Não sou frequentador de barbearias, mas se querem homens a comprar cremes de homens, criem um ponto de venda numa barbearia. Ponham o creme no menu, façam formação de produto ao barbeiro e ensinem-no a aplicar o creme e a fazer o discurso comercial básico. Ofereçam uma amostra, apliquem essa amostra. Façam conversa sobre boa aparência, sobe um ar saudável e sobre fechar negócios. Ou sobre bom aspecto, confiança e raparigas.

Também podem falar de futebol e o cliente vai acabar a descobrir que os grandes futebolistas que admira também se cuidam da mesma maneira e que provavelmente até usam esse creme que acabou de passar no rosto. Não conseguimos abrir uma barbearia dentro da Sephora, pois não? Ou talvez o melhor seja abrir uma Sephora dentro de uma barbearia...
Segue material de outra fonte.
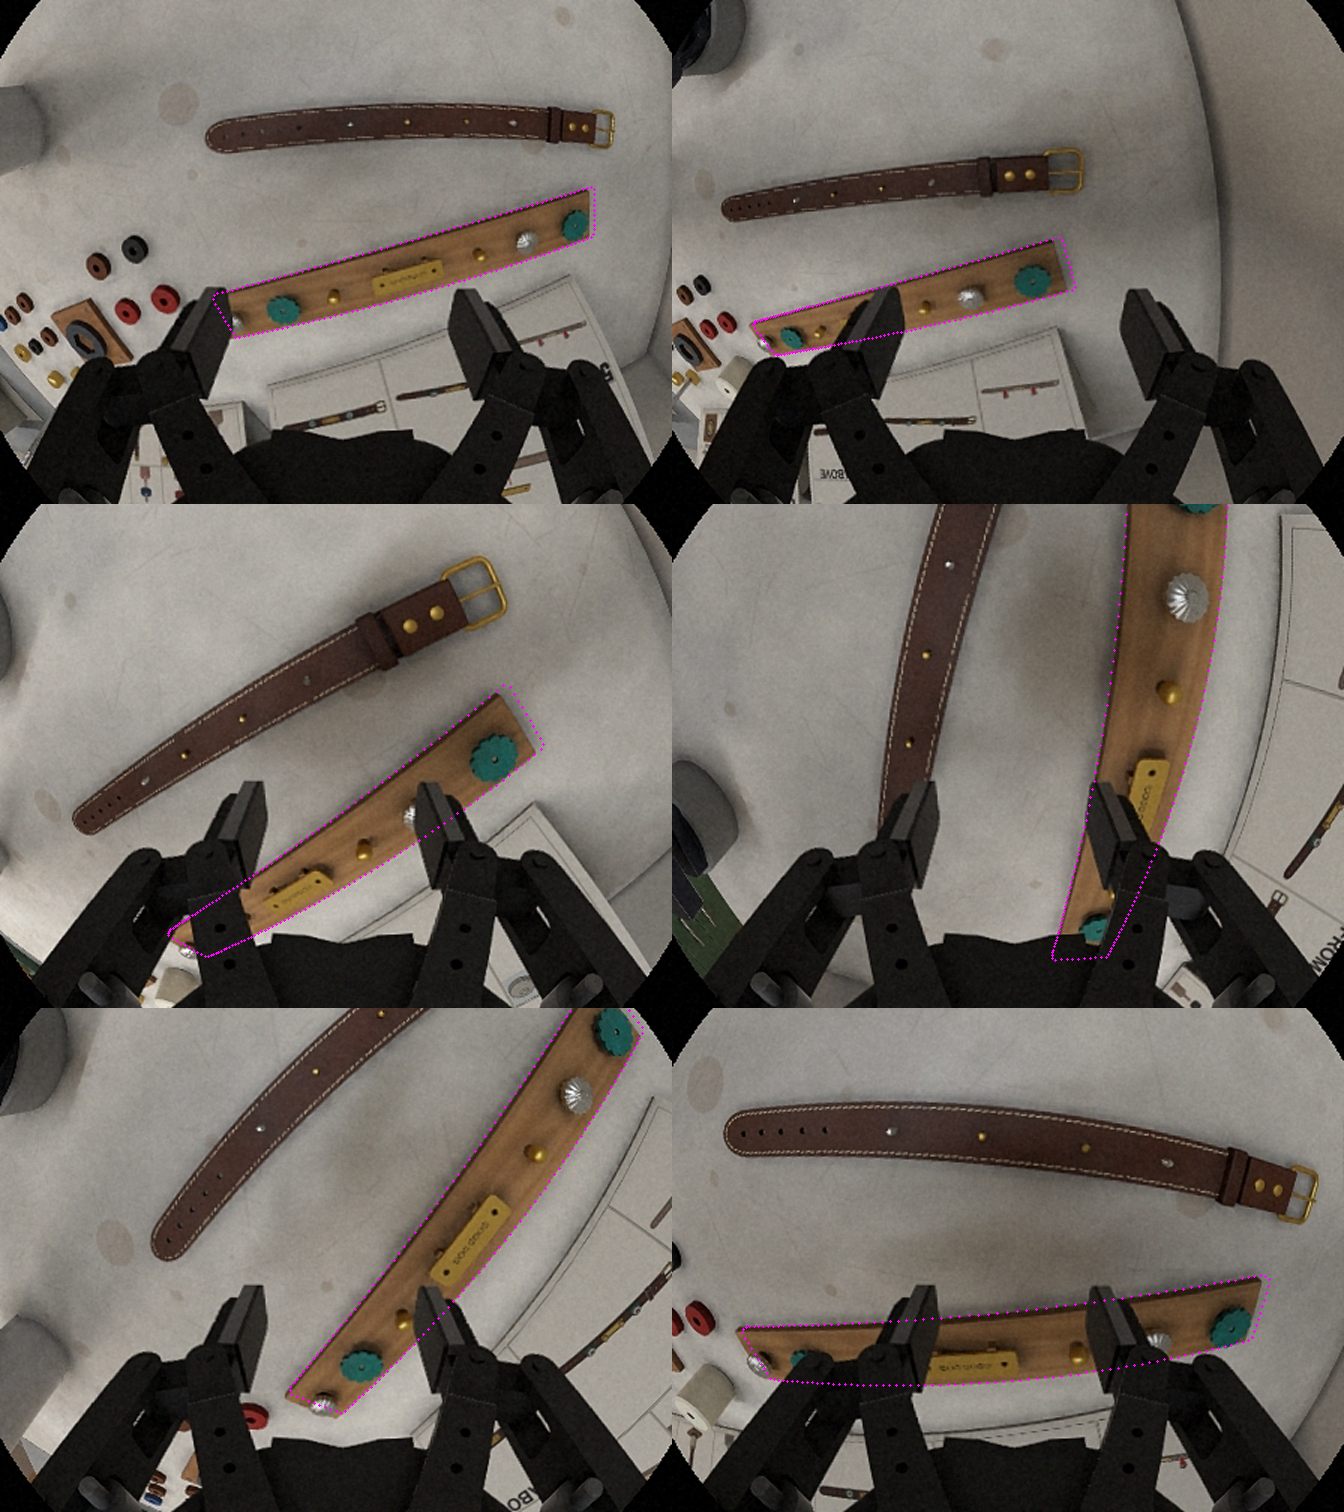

Definitivamente, precisamos de um território nosso no que diz respeito a beleza. Se trocassem os empregados da Sephora pelos empregados da Foot Locker, tenho a certeza que haveria muitos mais homens a comprar cremes de beleza. Na vida, é tudo uma questão de arquétipos e tenho a certeza de que um discurso Foot Locker aplicado ao mundo dos cremes iria finalmente distinguir o território masculino do feminino.

E então a maquilhagem?

Debruço-me sobre cremes, mas poderia também estar aqui a escrever sobre maquilhagem. No que diz respeito a esta ciência, um homem só quer ter uma pele uniforme, sem imperfeições e que ao mesmo tempo aparente não ter posto nada. Pode fazer a diferença no campo profissional, em entrevistas de trabalho e em dias de eventos especiais. Neste campo, já precisamos de um reforço no arquétipo e trazer influencers ao barulho. Se esses influencers forem da área da televisão e da moda, irão abordar a maquilhagem de uma forma muito natural, já que a usam todos os dias para trabalhar.
Escolham o José Fidalgo ou o Paulo Pires para serem embaixadores desta utópica marca de maquilhagem masculina. Haverá algum desportista que também desse a cara por essa marca? Em boa verdade, nem fazemos muita questão na distinção da linha feminina e masculina. Mas os olhos também comem, e às vezes vomitam.

Pode estar tudo alinhado para chegarmos ao momento de agarrar o produto, até que nos deparamos com ele e todo o design é frufru até dar dores de cabeça. Não estou a dizer para criarem o Kit de Maquilhagem do Batman ou do Wolverine, mas será possível construírem um packaging mais neutro e minimalista? É que assim até começava a comprar maquilhagem... Claro que aconselhado pelo empregado da Foot Locker ou pelo barbeiro da Figaro’s, aquela barbearia lisboeta onde parece que não deixam entrar mulheres. O karma é uma coisa lixada!...

Bruno Reis, colaborador da Miranda, é o fundador e director criativo da Teeorema, marca de luxo de t-shirts.